Situation-Aware Interactive MPC Switching for Autonomous Driving
Shuhao Qi, Qiling Aori, Luyao Zhang, Mircea Lazar, Sofie Haesaert

TL;DR
This paper proposes a situation-aware switching strategy for different MPC controllers in autonomous driving, balancing interaction fidelity and computational efficiency by using a neural network classifier to select the appropriate controller based on traffic context.
Contribution
It introduces a neural network-based classifier for dynamic switching among MPC formulations, optimizing performance and computational load in autonomous driving scenarios.
Findings
Situation-aware switching improves critical response performance.
Computational load is significantly reduced in non-critical scenarios.
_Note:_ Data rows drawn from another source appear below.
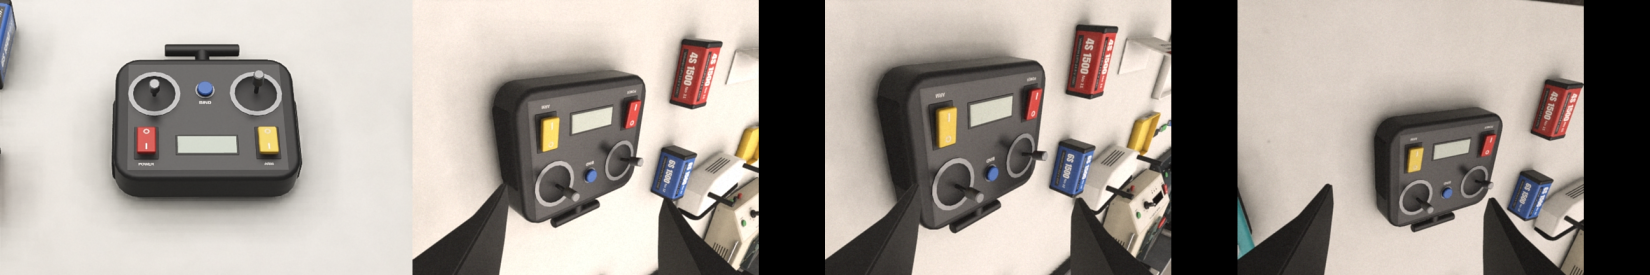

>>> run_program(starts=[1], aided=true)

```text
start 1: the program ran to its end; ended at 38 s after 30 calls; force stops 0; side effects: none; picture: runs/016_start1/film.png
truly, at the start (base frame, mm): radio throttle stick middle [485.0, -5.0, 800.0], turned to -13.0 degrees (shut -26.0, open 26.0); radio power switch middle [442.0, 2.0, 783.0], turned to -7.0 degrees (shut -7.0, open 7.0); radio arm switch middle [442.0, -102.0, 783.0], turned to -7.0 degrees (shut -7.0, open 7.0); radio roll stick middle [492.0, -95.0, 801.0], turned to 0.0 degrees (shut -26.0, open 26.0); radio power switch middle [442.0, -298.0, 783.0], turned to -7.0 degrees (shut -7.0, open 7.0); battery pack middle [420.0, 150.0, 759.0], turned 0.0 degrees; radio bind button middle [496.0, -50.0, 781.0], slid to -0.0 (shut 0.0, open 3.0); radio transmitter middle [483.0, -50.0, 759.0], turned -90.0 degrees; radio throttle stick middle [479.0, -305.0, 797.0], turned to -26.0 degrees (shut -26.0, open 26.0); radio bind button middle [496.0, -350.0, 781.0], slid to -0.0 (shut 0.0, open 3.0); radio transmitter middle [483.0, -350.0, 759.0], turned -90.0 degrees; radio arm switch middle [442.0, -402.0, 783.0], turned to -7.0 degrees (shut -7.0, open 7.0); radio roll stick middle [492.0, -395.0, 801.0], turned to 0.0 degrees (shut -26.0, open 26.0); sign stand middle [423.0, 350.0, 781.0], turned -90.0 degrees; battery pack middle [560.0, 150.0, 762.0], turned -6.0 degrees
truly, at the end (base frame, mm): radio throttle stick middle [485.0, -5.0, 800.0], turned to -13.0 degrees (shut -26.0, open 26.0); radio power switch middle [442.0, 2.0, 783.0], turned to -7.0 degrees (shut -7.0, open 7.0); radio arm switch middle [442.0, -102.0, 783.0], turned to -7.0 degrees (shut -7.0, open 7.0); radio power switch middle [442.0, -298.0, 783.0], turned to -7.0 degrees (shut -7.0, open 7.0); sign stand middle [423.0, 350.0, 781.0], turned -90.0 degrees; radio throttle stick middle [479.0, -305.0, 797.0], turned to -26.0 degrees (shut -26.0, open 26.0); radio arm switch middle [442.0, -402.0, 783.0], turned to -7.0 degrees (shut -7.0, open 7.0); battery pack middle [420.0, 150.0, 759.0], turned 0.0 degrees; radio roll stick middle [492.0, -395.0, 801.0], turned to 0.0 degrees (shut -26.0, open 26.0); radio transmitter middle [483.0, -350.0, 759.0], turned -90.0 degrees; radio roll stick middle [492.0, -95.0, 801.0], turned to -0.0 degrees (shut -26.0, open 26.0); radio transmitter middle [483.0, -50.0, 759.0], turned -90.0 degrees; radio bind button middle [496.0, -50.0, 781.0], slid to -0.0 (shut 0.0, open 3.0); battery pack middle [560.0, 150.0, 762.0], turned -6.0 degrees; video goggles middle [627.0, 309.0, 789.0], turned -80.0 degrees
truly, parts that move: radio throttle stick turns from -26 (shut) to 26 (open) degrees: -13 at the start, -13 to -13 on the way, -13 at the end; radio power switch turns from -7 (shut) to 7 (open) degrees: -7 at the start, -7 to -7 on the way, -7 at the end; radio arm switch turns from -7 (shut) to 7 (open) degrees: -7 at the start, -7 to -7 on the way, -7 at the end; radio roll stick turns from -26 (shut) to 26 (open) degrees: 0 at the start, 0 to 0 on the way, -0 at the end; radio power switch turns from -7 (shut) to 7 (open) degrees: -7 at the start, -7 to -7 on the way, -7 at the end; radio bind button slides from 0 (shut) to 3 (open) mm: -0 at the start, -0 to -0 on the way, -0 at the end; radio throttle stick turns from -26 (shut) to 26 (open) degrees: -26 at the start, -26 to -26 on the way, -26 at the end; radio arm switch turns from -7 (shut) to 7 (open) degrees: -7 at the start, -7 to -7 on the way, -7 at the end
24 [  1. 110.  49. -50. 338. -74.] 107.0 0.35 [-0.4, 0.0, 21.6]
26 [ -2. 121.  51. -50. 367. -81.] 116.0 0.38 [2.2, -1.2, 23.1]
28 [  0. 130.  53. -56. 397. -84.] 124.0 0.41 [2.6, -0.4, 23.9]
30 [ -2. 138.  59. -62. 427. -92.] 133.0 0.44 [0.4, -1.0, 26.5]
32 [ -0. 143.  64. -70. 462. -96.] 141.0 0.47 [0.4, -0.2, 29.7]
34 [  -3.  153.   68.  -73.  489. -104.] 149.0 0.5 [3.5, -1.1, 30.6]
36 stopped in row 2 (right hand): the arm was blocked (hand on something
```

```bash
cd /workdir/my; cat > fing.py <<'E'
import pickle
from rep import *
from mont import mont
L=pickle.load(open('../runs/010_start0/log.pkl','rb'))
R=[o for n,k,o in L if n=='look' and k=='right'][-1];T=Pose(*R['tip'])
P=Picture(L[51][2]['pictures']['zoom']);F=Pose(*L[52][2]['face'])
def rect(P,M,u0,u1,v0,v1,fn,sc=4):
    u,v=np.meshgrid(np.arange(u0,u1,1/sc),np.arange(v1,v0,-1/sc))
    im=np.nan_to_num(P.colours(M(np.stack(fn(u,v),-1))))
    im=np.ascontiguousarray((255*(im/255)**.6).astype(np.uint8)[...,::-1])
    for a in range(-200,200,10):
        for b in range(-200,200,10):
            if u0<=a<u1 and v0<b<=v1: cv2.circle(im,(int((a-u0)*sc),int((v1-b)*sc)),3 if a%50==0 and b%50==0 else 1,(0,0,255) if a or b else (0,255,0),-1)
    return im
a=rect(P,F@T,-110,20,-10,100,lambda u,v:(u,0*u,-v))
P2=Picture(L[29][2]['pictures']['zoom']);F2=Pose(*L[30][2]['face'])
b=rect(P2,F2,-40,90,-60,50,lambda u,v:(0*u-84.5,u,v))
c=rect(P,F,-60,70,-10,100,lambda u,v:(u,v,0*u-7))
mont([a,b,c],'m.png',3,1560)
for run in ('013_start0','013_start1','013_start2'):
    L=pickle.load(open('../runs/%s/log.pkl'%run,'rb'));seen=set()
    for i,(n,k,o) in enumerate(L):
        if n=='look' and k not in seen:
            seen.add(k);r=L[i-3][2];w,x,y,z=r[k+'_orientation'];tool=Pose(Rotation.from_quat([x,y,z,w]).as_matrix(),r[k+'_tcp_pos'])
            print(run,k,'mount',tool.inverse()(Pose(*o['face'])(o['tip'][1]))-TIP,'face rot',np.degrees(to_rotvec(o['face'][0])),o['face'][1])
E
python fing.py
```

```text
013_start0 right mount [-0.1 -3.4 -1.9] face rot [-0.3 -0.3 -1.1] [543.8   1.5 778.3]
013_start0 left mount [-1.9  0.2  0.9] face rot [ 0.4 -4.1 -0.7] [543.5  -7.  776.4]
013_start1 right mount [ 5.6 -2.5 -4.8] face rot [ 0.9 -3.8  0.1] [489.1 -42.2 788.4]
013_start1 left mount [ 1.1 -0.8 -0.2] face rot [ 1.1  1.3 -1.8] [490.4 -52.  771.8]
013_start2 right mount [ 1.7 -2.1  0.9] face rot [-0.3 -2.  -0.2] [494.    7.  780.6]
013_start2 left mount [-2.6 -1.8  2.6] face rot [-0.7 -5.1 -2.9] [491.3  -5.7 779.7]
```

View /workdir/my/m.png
Hierarchized MPC formulations enable adaptive interaction modeling.
Abstract
To enable autonomous driving in interactive traffic scenarios, various model predictive control (MPC) formulations have been proposed, each employing different interaction models. While higher-fidelity models enable more intelligent behavior, they incur increased computational cost. Since strong interactions are relatively infrequent in traffic, a practical strategy for balancing performance and computational overhead is to invoke an appropriate controller based on situational demands. To achieve this approach, we first conduct a comparative study to assess and hierarchize the interactive capabilities of different MPC formulations. Furthermore, we develop a neural network-based classifier to enable situation-aware switching among controllers with different levels of interactive capability. We demonstrate that this situation-aware switching can both substantially improve overall…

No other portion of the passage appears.